I have received your letter informing me of my mother-in-law’s wishes. Oops, I mean my wife’s wishes. I do not know what kind of investigation you have conducted and information you received or from who, but it is all likely a bunch of lies generated from my mother-in-law, AKA The pregnant dog. It would not be inconvenient to go court for me. I only live a few miles from the courthouse and will likely be unemployed from all the stress this is causing me. Also, I am not concerned about the expense of the case. My wife is paying for my lawyer with the credit card she forgot to remove me from as an authorized user. Could you thank her for that since she does not want to talk to me? While we are on the subject of that credit card, thank her for the new Glock 23 .40 handgun with the tricked out laser sights she bought me for my birthday. It was Sunday in case you were wondering. I would not be embarrassed one bit to tell all of our business in court. Matter of fact, I think it would be really entertaining. To prove how open I am, I want to share a secret with you. When I got your letter I checked out your firms website. You are smoking hot! I could not help myself. I watched your video and masturbated. It was awesome! Maybe when all this is over we can get together for the real thing. I was really getting tired of stroking it to the nude photos my wife and I took when we were first married.

Well let us get to the list of items my wife wants from the house.

Her Cat. She can have him. He is really starting to smell. I think he is sick though. He has not moved in a couple of days. My wife has not been here to feed him. I think he might be hungry. My cat has been trying to play with him but he does not respond. Stupid cat.

Kitchen. There really is not much left. You see I do not do dishes, that was my wife’s duty. I have been just throwing the plates and glasses and such away.

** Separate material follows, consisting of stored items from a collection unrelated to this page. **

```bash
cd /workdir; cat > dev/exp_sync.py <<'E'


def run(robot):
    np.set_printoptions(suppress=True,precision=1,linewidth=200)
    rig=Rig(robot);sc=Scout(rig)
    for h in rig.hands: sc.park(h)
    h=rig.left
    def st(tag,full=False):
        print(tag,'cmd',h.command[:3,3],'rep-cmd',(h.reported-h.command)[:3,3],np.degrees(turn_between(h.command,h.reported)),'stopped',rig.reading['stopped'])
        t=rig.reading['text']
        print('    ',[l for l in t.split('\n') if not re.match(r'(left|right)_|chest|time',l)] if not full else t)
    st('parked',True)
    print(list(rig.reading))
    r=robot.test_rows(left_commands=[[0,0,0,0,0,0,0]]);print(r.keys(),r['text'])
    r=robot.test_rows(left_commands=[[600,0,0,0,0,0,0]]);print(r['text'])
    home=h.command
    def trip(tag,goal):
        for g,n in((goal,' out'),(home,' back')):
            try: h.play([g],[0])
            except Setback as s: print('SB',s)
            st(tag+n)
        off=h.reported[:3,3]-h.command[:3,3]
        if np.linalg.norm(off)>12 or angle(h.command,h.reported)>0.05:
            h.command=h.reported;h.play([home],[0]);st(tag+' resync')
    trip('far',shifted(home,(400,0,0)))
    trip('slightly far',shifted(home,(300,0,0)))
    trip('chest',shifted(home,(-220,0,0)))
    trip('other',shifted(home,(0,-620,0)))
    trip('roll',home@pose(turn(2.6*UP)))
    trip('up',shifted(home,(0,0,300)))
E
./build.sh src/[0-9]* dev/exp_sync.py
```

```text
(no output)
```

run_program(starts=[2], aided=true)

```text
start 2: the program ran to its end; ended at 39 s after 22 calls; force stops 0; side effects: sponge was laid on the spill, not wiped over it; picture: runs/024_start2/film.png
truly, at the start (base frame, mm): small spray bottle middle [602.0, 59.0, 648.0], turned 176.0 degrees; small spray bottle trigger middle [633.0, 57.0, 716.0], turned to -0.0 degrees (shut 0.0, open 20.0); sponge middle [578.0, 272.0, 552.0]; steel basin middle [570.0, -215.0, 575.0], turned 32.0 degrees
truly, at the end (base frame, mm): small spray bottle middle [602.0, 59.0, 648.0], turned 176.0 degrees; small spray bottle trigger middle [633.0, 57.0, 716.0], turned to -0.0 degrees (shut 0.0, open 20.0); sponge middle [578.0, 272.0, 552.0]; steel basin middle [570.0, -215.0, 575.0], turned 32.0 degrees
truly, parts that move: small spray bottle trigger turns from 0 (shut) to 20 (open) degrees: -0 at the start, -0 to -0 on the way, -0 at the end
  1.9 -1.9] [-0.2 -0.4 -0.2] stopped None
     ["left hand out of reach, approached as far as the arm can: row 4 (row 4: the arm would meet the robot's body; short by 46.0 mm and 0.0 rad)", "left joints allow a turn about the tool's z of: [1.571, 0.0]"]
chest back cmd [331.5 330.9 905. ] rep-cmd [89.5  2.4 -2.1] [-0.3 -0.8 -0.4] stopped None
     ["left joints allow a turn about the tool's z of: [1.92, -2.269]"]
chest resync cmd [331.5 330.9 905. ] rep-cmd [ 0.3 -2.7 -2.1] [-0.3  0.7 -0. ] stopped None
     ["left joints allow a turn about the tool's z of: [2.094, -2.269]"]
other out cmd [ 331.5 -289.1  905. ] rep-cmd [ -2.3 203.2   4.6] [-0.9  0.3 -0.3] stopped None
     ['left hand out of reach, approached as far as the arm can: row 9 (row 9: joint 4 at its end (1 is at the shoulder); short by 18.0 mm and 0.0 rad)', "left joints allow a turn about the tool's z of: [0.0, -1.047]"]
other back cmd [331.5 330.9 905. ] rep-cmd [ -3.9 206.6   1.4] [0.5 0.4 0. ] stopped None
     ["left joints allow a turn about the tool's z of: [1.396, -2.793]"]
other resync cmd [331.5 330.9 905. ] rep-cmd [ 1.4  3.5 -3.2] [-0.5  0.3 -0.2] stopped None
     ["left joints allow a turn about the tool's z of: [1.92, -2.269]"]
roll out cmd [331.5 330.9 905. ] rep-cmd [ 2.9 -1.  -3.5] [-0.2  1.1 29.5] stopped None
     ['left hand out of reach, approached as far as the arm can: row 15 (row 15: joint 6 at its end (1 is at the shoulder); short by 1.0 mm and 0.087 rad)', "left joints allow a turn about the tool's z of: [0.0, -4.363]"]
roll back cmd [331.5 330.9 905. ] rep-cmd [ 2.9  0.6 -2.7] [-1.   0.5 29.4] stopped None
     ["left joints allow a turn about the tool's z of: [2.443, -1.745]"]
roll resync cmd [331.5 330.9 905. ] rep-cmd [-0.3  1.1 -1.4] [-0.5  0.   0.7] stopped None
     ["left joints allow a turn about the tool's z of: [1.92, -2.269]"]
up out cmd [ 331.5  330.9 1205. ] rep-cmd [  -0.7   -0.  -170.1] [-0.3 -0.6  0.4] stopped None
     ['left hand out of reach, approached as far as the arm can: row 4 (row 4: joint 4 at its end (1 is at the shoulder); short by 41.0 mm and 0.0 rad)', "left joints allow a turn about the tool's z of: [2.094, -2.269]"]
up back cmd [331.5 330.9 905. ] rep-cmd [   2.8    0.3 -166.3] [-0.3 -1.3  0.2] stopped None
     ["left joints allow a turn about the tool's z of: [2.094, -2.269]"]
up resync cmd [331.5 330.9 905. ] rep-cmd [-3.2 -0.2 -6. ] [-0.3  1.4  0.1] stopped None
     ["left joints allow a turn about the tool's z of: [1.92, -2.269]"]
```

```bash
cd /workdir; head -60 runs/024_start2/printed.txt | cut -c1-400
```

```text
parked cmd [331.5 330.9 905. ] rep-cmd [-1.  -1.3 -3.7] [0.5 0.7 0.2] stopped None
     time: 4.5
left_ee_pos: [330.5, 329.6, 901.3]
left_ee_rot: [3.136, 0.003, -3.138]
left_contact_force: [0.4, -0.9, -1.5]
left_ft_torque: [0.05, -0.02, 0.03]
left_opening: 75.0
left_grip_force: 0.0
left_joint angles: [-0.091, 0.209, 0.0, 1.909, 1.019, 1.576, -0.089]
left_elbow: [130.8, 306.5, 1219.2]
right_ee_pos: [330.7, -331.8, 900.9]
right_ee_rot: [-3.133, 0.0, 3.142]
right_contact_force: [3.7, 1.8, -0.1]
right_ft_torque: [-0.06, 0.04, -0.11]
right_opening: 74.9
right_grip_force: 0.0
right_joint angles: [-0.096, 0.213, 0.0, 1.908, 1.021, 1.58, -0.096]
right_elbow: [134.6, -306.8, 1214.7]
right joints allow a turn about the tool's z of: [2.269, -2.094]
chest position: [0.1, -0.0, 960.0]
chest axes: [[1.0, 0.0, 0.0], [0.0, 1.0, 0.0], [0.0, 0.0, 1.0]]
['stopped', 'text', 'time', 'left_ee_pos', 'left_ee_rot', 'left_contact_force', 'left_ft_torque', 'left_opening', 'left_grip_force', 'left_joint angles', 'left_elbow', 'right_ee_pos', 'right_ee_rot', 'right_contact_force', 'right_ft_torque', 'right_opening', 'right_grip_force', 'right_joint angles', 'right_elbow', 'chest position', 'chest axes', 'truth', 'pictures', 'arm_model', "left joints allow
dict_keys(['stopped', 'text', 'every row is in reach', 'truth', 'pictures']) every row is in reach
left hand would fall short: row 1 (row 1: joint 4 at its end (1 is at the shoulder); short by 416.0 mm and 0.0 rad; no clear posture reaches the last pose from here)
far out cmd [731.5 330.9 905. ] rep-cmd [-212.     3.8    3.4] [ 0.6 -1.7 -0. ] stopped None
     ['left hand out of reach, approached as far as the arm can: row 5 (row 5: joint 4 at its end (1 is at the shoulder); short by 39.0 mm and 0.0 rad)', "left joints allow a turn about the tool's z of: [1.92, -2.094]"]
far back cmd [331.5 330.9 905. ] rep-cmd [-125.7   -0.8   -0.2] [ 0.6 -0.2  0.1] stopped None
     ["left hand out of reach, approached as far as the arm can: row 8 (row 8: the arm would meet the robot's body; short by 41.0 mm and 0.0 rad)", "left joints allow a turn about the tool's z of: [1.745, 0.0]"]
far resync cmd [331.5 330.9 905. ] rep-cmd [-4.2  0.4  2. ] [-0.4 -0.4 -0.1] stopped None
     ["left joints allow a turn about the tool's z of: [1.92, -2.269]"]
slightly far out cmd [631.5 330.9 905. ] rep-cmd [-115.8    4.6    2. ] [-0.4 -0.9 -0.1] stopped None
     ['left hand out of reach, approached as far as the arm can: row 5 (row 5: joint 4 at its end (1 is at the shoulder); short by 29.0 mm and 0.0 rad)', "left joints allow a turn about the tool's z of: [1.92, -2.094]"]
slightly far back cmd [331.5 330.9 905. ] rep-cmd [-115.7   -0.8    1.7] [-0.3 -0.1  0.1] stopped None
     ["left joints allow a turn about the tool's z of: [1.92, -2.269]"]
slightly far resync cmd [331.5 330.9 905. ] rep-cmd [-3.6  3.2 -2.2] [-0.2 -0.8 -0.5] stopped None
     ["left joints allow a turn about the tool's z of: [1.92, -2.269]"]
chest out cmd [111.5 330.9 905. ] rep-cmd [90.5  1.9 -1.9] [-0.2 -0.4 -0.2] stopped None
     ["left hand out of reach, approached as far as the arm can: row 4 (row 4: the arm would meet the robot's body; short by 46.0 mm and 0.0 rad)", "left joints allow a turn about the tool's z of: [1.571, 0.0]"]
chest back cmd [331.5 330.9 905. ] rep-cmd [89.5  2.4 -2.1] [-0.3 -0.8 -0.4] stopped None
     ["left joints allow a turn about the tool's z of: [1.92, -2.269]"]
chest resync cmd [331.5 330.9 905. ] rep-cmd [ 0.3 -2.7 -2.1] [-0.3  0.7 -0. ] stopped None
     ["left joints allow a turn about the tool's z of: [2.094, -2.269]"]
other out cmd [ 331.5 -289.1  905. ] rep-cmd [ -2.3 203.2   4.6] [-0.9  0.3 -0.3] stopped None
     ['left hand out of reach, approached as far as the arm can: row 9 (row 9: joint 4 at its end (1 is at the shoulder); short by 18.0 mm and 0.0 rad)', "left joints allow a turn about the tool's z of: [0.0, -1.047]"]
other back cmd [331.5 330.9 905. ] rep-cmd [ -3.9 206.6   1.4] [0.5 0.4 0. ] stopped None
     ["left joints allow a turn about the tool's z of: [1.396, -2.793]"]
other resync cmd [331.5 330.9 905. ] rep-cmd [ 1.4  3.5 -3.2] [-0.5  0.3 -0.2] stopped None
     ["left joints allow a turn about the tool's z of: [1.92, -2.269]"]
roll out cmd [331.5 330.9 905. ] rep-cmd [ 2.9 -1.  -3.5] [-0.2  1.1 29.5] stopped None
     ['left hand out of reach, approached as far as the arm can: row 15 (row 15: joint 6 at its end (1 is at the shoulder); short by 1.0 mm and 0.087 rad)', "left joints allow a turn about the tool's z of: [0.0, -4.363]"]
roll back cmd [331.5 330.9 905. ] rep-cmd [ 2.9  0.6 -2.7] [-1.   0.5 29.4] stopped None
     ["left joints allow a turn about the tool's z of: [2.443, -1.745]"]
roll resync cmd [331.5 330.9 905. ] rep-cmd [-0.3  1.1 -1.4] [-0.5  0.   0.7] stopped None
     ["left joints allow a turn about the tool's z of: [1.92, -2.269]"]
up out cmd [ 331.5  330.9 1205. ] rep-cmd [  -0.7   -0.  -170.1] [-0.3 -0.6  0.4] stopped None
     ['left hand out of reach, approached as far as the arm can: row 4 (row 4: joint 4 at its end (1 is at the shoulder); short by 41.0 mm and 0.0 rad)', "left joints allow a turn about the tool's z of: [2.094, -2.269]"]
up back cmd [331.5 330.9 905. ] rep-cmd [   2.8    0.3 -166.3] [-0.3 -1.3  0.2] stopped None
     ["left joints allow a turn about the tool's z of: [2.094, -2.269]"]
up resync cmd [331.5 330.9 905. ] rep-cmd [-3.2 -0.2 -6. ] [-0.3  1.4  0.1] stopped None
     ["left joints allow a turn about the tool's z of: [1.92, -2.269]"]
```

Master Bathroom. She can have the items under her vanity except the lotion. I need this for masturbating while thinking about you. Does she really want the toothbrush holder? I bet The pregnant dog put her up to that one. The green towels The pregnant dog gave her are not totally green anymore. You see, I don’t know how to wash clothes and put bleach in the washer while trying to get the ejaculate off of them when I was done masturbating while thinking about you.

Half Bath. She wants everything? Well that does make since I guess. Her cat likes to shit in the sink in there. Tell you what, she can have the cat shit sink and I’ll keep the toilet. Are you thinking about having sex with me?

Living Room. She can have that bullshit she is requesting. I changed the wedding pictures for the nude photos mentioned earlier.

Dining Room. She can have everything provided she buys me a new table. I don’t eat on the floor. I do make the beast with two backs on the floor, you in?

Master Bedroom. She gets to keep everything in the dining room, I keep the master bedroom items. That’s where the magic happens! What jewelry are you referring to? It must have been stolen the night she left. She didn’t lock the door or turn the alarm on. I do have a cockring. Want to see it?

Office. She wants the $5 world globe. WTF? I was going to sell it to get a footlong sub from Subway. What’s your favorite kind?

Attic. She can have the Christmas tree and decorations. I am an Atheist. I don’t like that ghost story bullshit anyway.

Hopefully this will help in your efforts to screw me over. Let me know if you want to make the beast with two backs. Thanks.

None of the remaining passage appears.